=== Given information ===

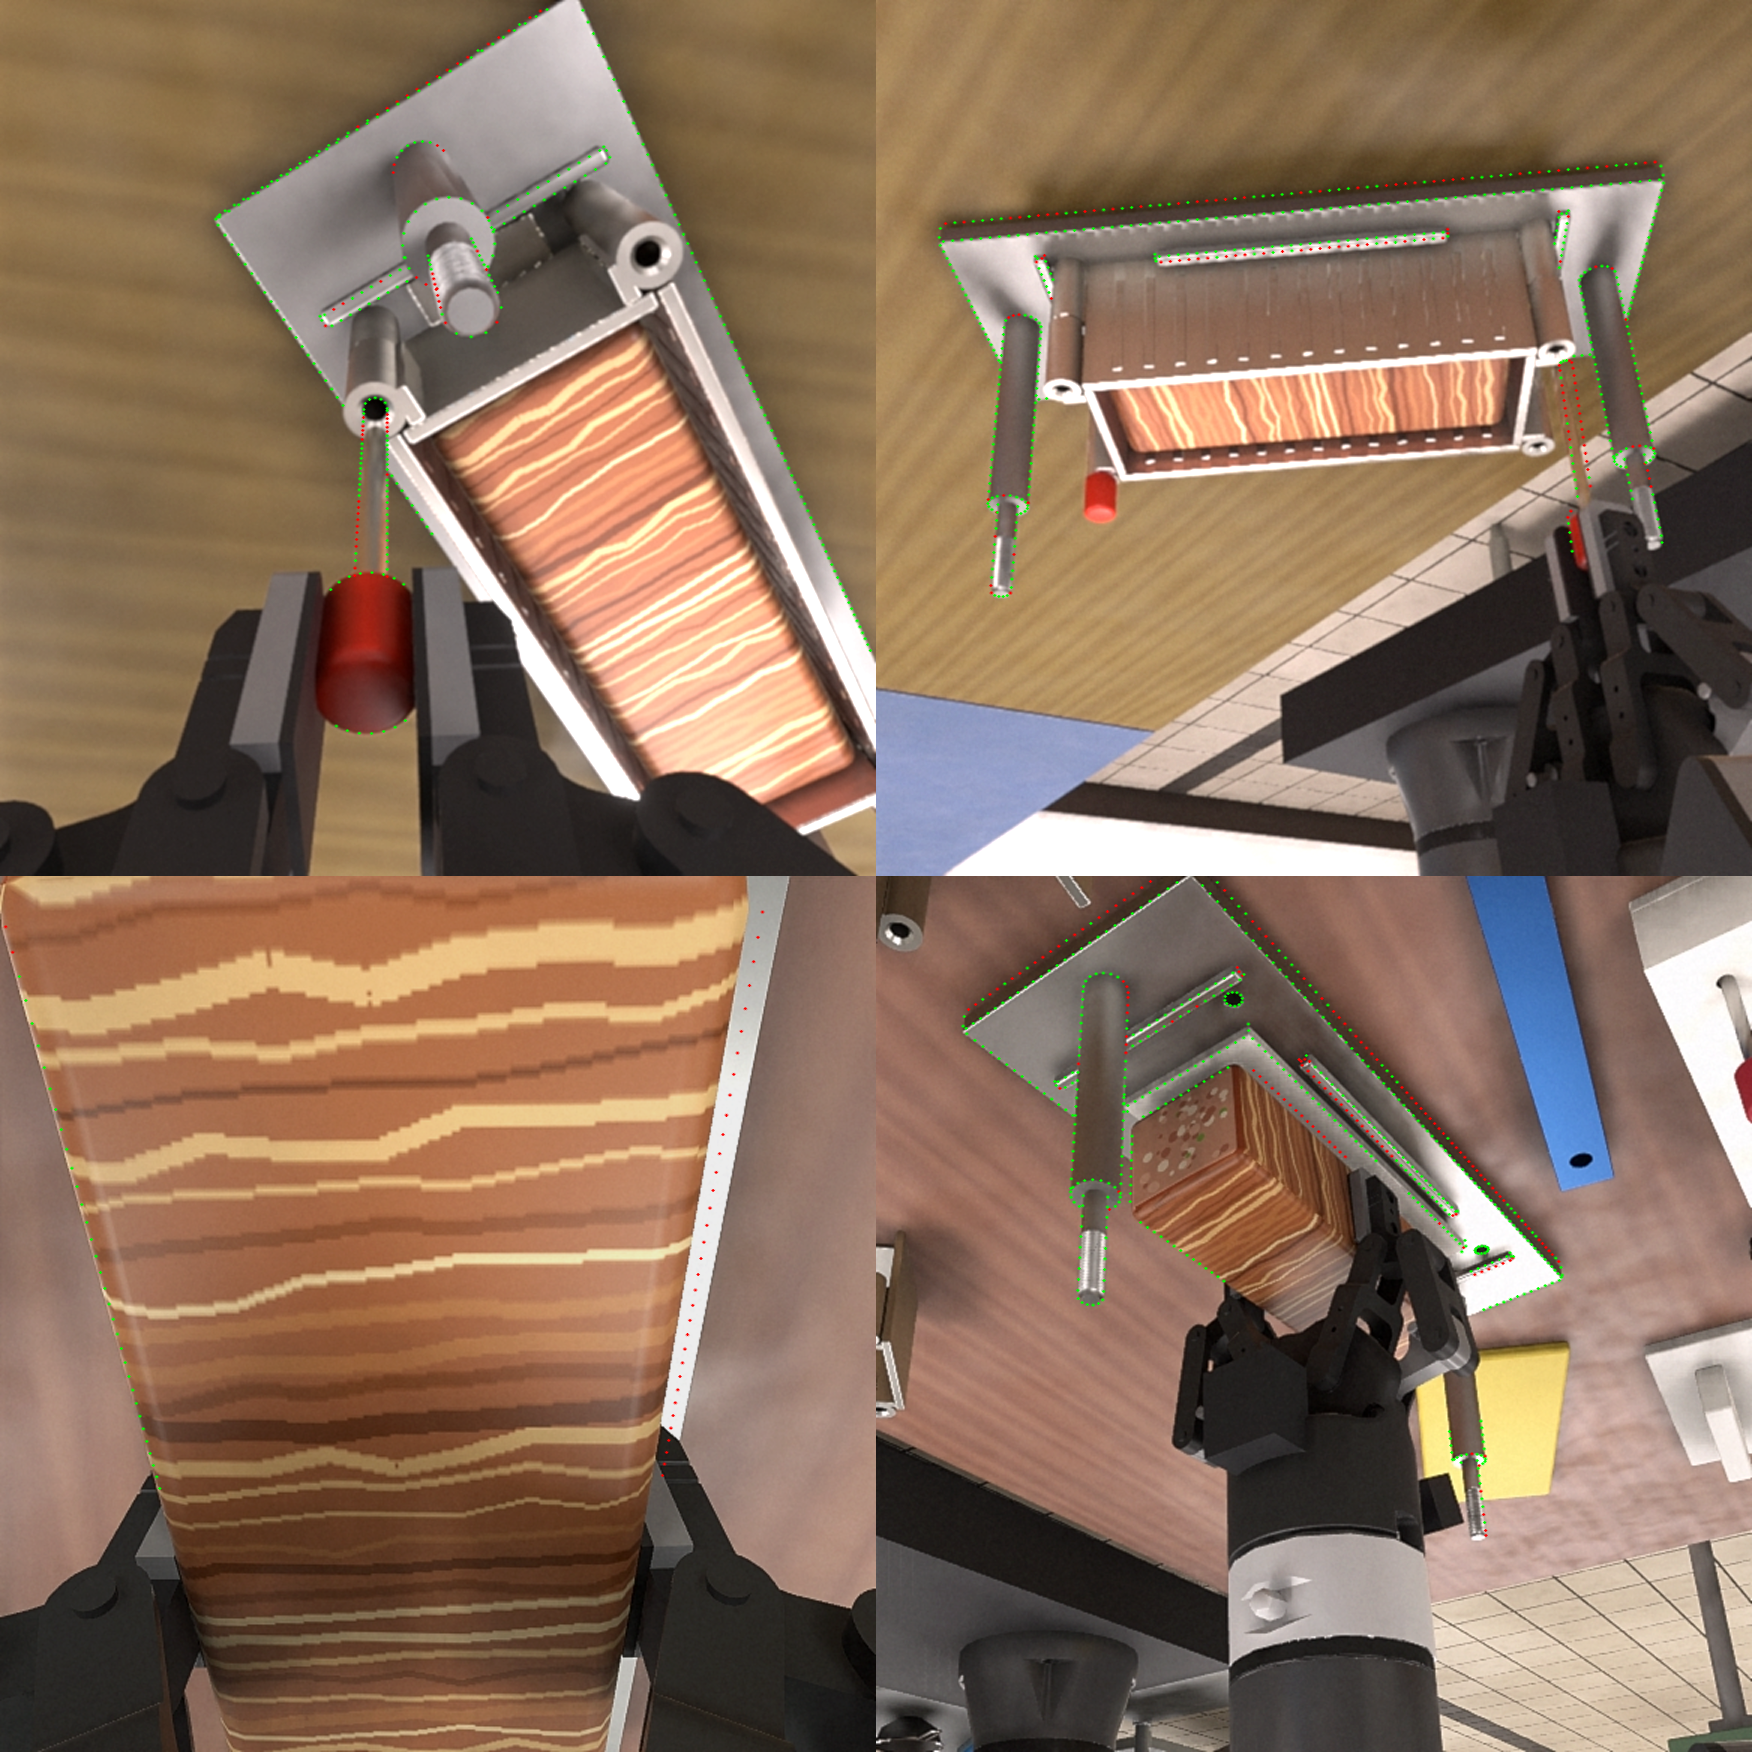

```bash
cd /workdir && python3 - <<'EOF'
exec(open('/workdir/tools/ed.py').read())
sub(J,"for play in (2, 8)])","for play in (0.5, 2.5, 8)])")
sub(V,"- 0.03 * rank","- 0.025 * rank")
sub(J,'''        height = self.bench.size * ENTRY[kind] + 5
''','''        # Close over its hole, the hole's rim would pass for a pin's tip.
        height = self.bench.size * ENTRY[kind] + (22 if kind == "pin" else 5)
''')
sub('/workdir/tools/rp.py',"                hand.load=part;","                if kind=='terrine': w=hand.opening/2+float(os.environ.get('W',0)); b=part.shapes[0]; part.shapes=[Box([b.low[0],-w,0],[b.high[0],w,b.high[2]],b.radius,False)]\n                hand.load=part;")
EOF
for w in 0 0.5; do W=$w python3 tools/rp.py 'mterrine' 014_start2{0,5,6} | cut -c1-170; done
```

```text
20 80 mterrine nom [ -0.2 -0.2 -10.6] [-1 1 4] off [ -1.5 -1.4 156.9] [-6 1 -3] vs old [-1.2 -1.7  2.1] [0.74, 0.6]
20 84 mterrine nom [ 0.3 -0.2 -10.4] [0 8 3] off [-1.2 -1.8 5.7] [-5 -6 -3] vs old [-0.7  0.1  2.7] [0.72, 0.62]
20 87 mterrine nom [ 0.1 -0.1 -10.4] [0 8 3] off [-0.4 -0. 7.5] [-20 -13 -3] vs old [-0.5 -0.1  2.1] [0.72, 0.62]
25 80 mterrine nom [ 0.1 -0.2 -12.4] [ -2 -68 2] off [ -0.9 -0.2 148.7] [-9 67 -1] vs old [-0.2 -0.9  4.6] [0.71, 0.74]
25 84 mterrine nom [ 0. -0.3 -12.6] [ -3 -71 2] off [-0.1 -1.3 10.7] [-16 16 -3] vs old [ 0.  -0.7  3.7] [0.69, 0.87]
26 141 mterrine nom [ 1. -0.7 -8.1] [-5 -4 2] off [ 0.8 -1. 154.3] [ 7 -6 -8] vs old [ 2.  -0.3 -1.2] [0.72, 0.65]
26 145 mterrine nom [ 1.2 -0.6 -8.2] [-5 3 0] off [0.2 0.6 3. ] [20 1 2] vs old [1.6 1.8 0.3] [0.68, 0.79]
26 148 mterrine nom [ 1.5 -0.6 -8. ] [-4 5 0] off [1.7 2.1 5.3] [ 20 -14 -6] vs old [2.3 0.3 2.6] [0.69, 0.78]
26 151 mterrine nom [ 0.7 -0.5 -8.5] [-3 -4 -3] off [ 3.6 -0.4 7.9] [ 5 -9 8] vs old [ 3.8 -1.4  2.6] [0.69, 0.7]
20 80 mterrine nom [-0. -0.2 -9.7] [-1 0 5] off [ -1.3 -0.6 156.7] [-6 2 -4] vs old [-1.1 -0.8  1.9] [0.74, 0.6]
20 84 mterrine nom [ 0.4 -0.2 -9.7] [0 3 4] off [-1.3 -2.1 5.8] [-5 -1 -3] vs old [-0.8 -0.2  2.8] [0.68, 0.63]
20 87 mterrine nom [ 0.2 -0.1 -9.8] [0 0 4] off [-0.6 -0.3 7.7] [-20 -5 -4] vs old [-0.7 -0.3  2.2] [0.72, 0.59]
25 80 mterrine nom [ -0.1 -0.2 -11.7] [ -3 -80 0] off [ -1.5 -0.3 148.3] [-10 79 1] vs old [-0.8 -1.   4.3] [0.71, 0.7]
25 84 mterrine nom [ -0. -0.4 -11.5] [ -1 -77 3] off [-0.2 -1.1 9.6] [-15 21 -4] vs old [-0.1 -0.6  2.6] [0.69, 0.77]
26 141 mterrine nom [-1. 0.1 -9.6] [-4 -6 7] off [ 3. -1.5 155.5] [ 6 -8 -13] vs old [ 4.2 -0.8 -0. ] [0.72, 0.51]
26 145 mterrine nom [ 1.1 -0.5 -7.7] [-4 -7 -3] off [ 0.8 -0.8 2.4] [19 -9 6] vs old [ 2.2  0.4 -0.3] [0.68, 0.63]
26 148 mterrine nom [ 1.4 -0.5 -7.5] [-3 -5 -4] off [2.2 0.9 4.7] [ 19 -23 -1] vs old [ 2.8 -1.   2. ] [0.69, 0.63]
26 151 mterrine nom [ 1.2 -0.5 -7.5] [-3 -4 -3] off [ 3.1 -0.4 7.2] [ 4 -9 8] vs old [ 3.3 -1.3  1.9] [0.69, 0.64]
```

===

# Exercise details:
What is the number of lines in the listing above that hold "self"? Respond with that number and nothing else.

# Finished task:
2